Ora che tutto sembra finito, la storia comincia invece sul serio. Perché si tratta di affrontare il fenomeno terrorista: non di corta durata, intermittente, teso a colpire alla cieca per sfuggire alla prevenzione.
Molto di ciò che è stato detto e scritto in questi giorni è utile per capire cosa non bisogna fare. Si è assistito ad una ubriacatura di scenari in cui spesso aleggiava l’idea di un’organizzazione Spectre-Al Qaeda o di una Piovra-Califfato-Isis, che pianificano una lotta all’ultimo sangue contro l’Occidente. Sono volati slogan di dubbio senso come “Attacco all’Europa” e la parola “Guerra” è stata ripetuta con voluttà quasi a significare una battaglia finale tra la Luce e le Tenebre tipo Armageddon. Dove la Tenebra era ovviamente l’Islam, concepito come qualcosa di “incompatibile” con la civiltà contemporanea. Il concetto sottotraccia era – magari con espressioni meno nette – quello espresso da Salvini: c’è un mondo a noi ostile che ci vuole “occupare militarmente e culturalmente”.

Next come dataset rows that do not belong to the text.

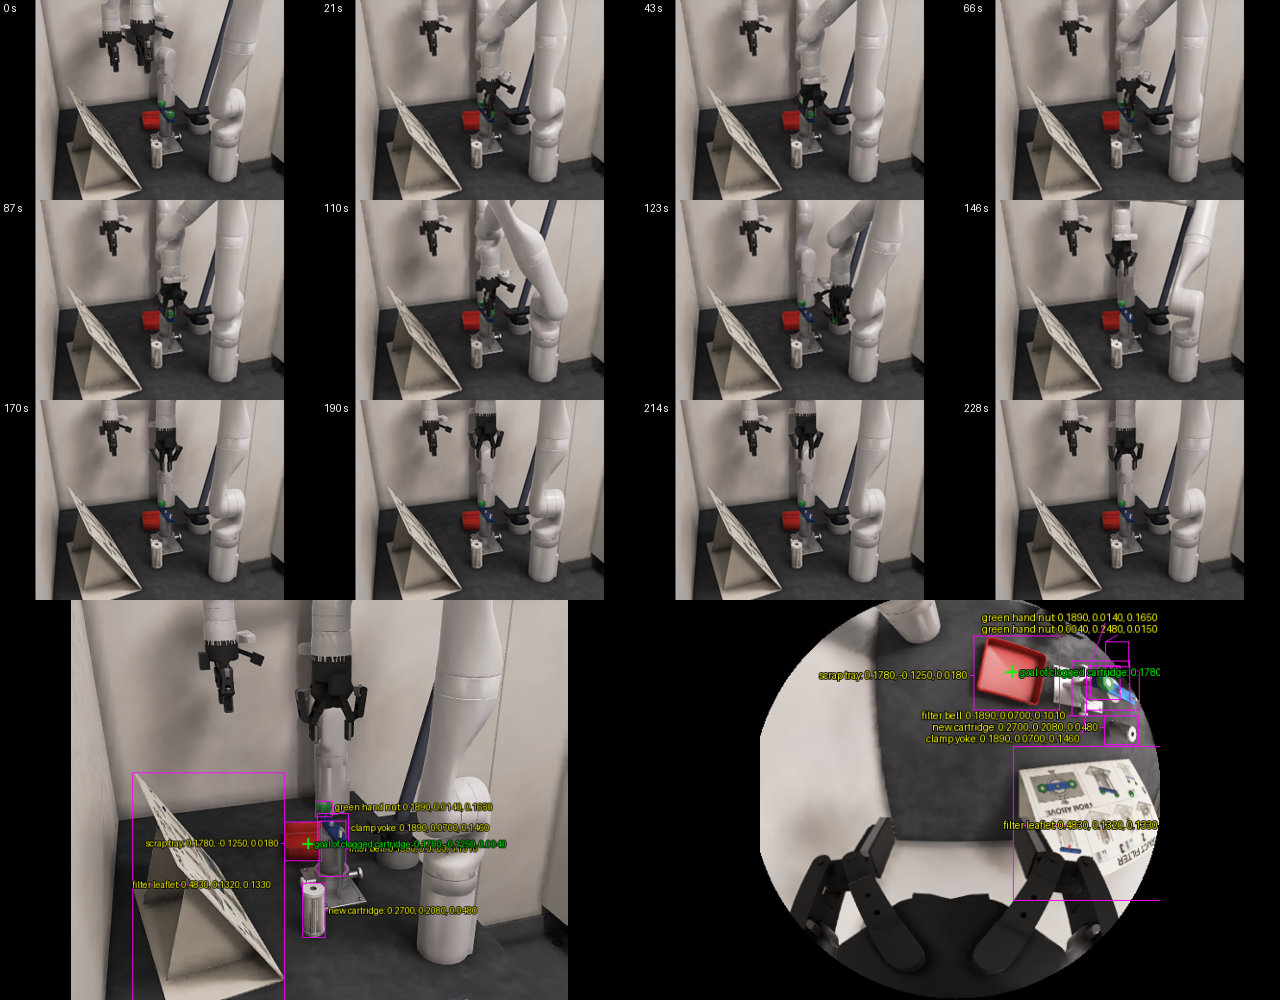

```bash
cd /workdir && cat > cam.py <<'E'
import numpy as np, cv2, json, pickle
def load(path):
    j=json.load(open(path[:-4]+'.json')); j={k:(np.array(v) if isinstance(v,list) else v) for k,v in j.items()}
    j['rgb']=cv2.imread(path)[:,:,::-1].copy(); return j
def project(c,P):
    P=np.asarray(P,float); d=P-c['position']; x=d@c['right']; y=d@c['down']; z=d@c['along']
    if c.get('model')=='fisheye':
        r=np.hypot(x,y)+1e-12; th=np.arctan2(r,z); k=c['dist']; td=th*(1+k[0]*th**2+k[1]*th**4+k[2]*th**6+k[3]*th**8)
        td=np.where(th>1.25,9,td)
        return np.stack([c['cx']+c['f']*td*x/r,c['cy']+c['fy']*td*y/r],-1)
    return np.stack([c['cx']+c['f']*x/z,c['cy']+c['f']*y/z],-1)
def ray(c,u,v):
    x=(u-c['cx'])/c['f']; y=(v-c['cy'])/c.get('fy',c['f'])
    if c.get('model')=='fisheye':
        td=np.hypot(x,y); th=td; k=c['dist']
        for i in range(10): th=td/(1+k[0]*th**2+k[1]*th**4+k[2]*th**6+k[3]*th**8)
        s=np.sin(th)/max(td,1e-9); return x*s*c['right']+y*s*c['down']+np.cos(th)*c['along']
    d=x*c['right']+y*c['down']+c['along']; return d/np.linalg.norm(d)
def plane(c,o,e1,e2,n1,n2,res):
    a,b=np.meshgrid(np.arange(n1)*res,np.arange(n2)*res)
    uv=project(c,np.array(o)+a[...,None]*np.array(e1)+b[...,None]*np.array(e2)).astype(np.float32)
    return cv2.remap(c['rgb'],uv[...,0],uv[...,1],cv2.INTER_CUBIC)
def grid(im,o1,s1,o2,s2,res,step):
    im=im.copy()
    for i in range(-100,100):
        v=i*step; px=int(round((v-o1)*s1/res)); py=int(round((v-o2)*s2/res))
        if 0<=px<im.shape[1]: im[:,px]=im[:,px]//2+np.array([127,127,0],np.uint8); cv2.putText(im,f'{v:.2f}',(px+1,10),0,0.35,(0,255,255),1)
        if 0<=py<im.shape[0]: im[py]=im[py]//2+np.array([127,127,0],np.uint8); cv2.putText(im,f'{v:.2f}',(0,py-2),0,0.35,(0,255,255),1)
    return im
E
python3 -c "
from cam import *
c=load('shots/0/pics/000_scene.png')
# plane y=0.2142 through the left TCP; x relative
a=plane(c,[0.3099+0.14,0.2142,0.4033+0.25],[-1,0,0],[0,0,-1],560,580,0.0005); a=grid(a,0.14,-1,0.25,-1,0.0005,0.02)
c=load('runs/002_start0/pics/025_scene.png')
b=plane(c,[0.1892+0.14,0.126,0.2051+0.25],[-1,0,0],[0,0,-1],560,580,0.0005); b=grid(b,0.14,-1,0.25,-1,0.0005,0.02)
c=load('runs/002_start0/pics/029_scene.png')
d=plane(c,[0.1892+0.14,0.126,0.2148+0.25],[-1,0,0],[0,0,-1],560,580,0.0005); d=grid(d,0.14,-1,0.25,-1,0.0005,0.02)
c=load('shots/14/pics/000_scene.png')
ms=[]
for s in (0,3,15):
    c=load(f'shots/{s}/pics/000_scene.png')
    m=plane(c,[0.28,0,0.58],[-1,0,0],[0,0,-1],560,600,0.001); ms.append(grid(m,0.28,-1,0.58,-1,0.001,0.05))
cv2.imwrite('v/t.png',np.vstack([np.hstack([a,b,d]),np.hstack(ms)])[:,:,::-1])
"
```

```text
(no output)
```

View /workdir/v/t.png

Non è così, l’idea di una guerra all’Occidente immaginata come nuova invasione di barbari, metodicamente programmata, è una farneticazione. L’Islam normale comprende oltre un miliardo di persone. Esiste invece il Terrorismo, un’escrescenza malata in certe regioni dell’Islam come in altre culture e zone del mondo in vari momenti storici. L’organizzazione militare di alcuni gruppi equivale alla potenza delle Brigate Rosse, quando attaccarono e uccisero “professionalmente” la scorta di Moro in via Fani e rapirono lo statista. Vedremo purtroppo ancora in azione gruppi efficienti, ma ciò non avvalora automaticamente l’immagine di una “guerra” finalizzata alla scomparsa dell’Occidente. Quello a cui abbiamo assistito è stato un attacco “in Francia”, non alla Francia. Così come in passato abbiamo assistito ad attacchi “in Gran Bretagna” oppure “in Spagna”, a cui non è seguita affatto una guerra agli Inglesi o agli Spagnoli. Così come la distruzione delle Torri Gemelle, insieme ad altri attentati a istallazioni statunitensi, non è stata poi l’inizio di una guerra totale all’America.
Il terrorismo ha bisogno di azioni dimostrative, di vendette, di sanguinose operazioni propagandistiche, ma per sua natura è frammentario. I collegamenti possono esserci, ma anche no. Tutto è fluido. Alcuni si rifanno a organizzazioni strutturate, altri agiscono secondo regole fai-da-te, vi sono cellule – come gli assassini di Charlie Hebdo – provenienti da esperienze di conflitti sul terreno. Siria, Libia, Irak, Cecenia, Bosnia, Afghanistan. È una galassia, nutrita da Internet, quanto di più variegato e individualizzato che ci sia. Contro questo fenomeno, senza un’oncia di giustificazione, serve agire con l’intelligence e la repressione chirurgica. Senza sollevare polveroni che mescolano la richiesta di pena di morte e la caccia all’emigrante con la retorica del conflitto di civiltà.
Va tenuto conto al contempo dello scenario della globalizzazione. Non è che si può pensare che sia possibile torturare “laggiù” ad Abu Ghraib, ammazzare decine di persone innocenti con droni che sbagliano obiettivo o fare strage di civili a Gaza e poi non succede nulla “da noi”. La società globale è uno spazio aperto. Azioni e reazioni vanno in scena ovunque. La costruzione di un tessuto di convivenza va attuata ovunque e sempre e da tutti. Bernard Henry Levi ha esortato a non cadere nella psicosi della fortezza assediata. Esattamente. Al contrario, dobbiamo vivere e sviluppare i valori democratici.